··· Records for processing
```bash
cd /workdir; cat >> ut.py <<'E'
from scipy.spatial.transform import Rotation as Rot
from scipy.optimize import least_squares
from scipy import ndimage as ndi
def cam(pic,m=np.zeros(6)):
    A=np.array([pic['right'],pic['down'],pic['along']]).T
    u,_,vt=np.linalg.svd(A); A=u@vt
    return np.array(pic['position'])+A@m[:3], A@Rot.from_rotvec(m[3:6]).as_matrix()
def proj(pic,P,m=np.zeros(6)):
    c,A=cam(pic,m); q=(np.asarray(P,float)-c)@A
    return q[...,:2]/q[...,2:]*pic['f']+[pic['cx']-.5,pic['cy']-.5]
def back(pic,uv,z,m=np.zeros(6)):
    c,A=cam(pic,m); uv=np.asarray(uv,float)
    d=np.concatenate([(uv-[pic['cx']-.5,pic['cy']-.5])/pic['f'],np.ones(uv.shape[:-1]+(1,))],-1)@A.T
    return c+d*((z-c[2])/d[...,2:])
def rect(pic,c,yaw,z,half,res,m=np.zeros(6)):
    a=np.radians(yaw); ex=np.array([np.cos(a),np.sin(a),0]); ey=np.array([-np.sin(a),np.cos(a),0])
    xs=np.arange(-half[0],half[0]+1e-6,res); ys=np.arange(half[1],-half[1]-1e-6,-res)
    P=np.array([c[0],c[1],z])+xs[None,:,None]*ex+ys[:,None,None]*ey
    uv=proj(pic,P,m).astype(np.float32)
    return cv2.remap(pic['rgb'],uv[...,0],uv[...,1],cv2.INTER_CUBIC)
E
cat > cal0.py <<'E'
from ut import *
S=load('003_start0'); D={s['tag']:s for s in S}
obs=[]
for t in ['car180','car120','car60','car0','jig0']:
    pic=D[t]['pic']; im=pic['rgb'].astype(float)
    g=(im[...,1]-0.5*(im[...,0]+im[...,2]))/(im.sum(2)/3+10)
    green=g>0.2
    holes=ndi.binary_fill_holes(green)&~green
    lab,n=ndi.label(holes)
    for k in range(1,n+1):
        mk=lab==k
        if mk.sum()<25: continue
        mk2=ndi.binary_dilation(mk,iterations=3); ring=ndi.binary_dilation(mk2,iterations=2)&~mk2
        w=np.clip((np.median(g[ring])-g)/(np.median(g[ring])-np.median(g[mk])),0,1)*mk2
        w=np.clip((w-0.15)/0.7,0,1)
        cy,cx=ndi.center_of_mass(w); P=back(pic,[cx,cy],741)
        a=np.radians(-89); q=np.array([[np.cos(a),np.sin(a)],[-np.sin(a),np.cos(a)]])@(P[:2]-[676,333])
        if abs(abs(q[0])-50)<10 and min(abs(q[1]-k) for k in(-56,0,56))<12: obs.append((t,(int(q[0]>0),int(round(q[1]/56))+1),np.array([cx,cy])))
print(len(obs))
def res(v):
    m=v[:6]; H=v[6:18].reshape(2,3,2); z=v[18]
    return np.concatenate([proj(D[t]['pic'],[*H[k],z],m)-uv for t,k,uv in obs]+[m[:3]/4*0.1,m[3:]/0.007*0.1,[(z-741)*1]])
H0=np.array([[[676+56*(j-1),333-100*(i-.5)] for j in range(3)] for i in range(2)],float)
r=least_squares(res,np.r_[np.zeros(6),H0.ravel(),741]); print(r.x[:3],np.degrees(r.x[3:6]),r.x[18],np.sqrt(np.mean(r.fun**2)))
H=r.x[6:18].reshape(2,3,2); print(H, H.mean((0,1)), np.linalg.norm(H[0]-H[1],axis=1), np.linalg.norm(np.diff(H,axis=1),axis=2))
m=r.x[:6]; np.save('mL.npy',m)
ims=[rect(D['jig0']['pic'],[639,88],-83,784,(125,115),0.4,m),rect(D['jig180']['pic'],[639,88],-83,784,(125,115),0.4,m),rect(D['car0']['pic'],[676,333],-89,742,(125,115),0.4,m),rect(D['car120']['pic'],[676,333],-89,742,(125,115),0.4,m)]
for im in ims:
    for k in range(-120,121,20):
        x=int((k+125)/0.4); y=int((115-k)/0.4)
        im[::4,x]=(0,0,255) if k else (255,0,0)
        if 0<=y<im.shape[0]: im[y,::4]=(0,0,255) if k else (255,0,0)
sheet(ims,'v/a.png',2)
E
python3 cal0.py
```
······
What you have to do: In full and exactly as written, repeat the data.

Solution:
```bash
cd /workdir; cat >> ut.py <<'E'
from scipy.spatial.transform import Rotation as Rot
from scipy.optimize import least_squares
from scipy import ndimage as ndi
def cam(pic,m=np.zeros(6)):
    A=np.array([pic['right'],pic['down'],pic['along']]).T
    u,_,vt=np.linalg.svd(A); A=u@vt
    return np.array(pic['position'])+A@m[:3], A@Rot.from_rotvec(m[3:6]).as_matrix()
def proj(pic,P,m=np.zeros(6)):
    c,A=cam(pic,m); q=(np.asarray(P,float)-c)@A
    return q[...,:2]/q[...,2:]*pic['f']+[pic['cx']-.5,pic['cy']-.5]
def back(pic,uv,z,m=np.zeros(6)):
    c,A=cam(pic,m); uv=np.asarray(uv,float)
    d=np.concatenate([(uv-[pic['cx']-.5,pic['cy']-.5])/pic['f'],np.ones(uv.shape[:-1]+(1,))],-1)@A.T
    return c+d*((z-c[2])/d[...,2:])
def rect(pic,c,yaw,z,half,res,m=np.zeros(6)):
    a=np.radians(yaw); ex=np.array([np.cos(a),np.sin(a),0]); ey=np.array([-np.sin(a),np.cos(a),0])
    xs=np.arange(-half[0],half[0]+1e-6,res); ys=np.arange(half[1],-half[1]-1e-6,-res)
    P=np.array([c[0],c[1],z])+xs[None,:,None]*ex+ys[:,None,None]*ey
    uv=proj(pic,P,m).astype(np.float32)
    return cv2.remap(pic['rgb'],uv[...,0],uv[...,1],cv2.INTER_CUBIC)
E
cat > cal0.py <<'E'
from ut import *
S=load('003_start0'); D={s['tag']:s for s in S}
obs=[]
for t in ['car180','car120','car60','car0','jig0']:
    pic=D[t]['pic']; im=pic['rgb'].astype(float)
    g=(im[...,1]-0.5*(im[...,0]+im[...,2]))/(im.sum(2)/3+10)
    green=g>0.2
    holes=ndi.binary_fill_holes(green)&~green
    lab,n=ndi.label(holes)
    for k in range(1,n+1):
        mk=lab==k
        if mk.sum()<25: continue
        mk2=ndi.binary_dilation(mk,iterations=3); ring=ndi.binary_dilation(mk2,iterations=2)&~mk2
        w=np.clip((np.median(g[ring])-g)/(np.median(g[ring])-np.median(g[mk])),0,1)*mk2
        w=np.clip((w-0.15)/0.7,0,1)
        cy,cx=ndi.center_of_mass(w); P=back(pic,[cx,cy],741)
        a=np.radians(-89); q=np.array([[np.cos(a),np.sin(a)],[-np.sin(a),np.cos(a)]])@(P[:2]-[676,333])
        if abs(abs(q[0])-50)<10 and min(abs(q[1]-k) for k in(-56,0,56))<12: obs.append((t,(int(q[0]>0),int(round(q[1]/56))+1),np.array([cx,cy])))
print(len(obs))
def res(v):
    m=v[:6]; H=v[6:18].reshape(2,3,2); z=v[18]
    return np.concatenate([proj(D[t]['pic'],[*H[k],z],m)-uv for t,k,uv in obs]+[m[:3]/4*0.1,m[3:]/0.007*0.1,[(z-741)*1]])
H0=np.array([[[676+56*(j-1),333-100*(i-.5)] for j in range(3)] for i in range(2)],float)
r=least_squares(res,np.r_[np.zeros(6),H0.ravel(),741]); print(r.x[:3],np.degrees(r.x[3:6]),r.x[18],np.sqrt(np.mean(r.fun**2)))
H=r.x[6:18].reshape(2,3,2); print(H, H.mean((0,1)), np.linalg.norm(H[0]-H[1],axis=1), np.linalg.norm(np.diff(H,axis=1),axis=2))
m=r.x[:6]; np.save('mL.npy',m)
ims=[rect(D['jig0']['pic'],[639,88],-83,784,(125,115),0.4,m),rect(D['jig180']['pic'],[639,88],-83,784,(125,115),0.4,m),rect(D['car0']['pic'],[676,333],-89,742,(125,115),0.4,m),rect(D['car120']['pic'],[676,333],-89,742,(125,115),0.4,m)]
for im in ims:
    for k in range(-120,121,20):
        x=int((k+125)/0.4); y=int((115-k)/0.4)
        im[::4,x]=(0,0,255) if k else (255,0,0)
        if 0<=y<im.shape[0]: im[y,::4]=(0,0,255) if k else (255,0,0)
sheet(ims,'v/a.png',2)
E
python3 cal0.py
```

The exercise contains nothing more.